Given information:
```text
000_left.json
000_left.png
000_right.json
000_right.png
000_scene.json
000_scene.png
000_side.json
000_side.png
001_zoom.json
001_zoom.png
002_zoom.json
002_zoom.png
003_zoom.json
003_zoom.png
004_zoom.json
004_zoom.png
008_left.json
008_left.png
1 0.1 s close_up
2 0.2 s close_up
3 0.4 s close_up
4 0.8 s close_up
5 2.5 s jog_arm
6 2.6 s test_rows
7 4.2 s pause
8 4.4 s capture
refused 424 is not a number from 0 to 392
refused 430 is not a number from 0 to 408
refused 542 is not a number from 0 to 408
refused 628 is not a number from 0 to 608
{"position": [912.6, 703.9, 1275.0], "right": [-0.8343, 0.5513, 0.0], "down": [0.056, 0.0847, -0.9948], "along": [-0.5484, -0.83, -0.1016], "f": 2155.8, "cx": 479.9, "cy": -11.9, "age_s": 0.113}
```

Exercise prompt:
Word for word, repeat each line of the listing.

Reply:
```text
000_left.json
000_left.png
000_right.json
000_right.png
000_scene.json
000_scene.png
000_side.json
000_side.png
001_zoom.json
001_zoom.png
002_zoom.json
002_zoom.png
003_zoom.json
003_zoom.png
004_zoom.json
004_zoom.png
008_left.json
008_left.png
1 0.1 s close_up
2 0.2 s close_up
3 0.4 s close_up
4 0.8 s close_up
5 2.5 s jog_arm
6 2.6 s test_rows
7 4.2 s pause
8 4.4 s capture
refused 424 is not a number from 0 to 392
refused 430 is not a number from 0 to 408
refused 542 is not a number from 0 to 408
refused 628 is not a number from 0 to 608
{"position": [912.6, 703.9, 1275.0], "right": [-0.8343, 0.5513, 0.0], "down": [0.056, 0.0847, -0.9948], "along": [-0.5484, -0.83, -0.1016], "f": 2155.8, "cx": 479.9, "cy": -11.9, "age_s": 0.113}
```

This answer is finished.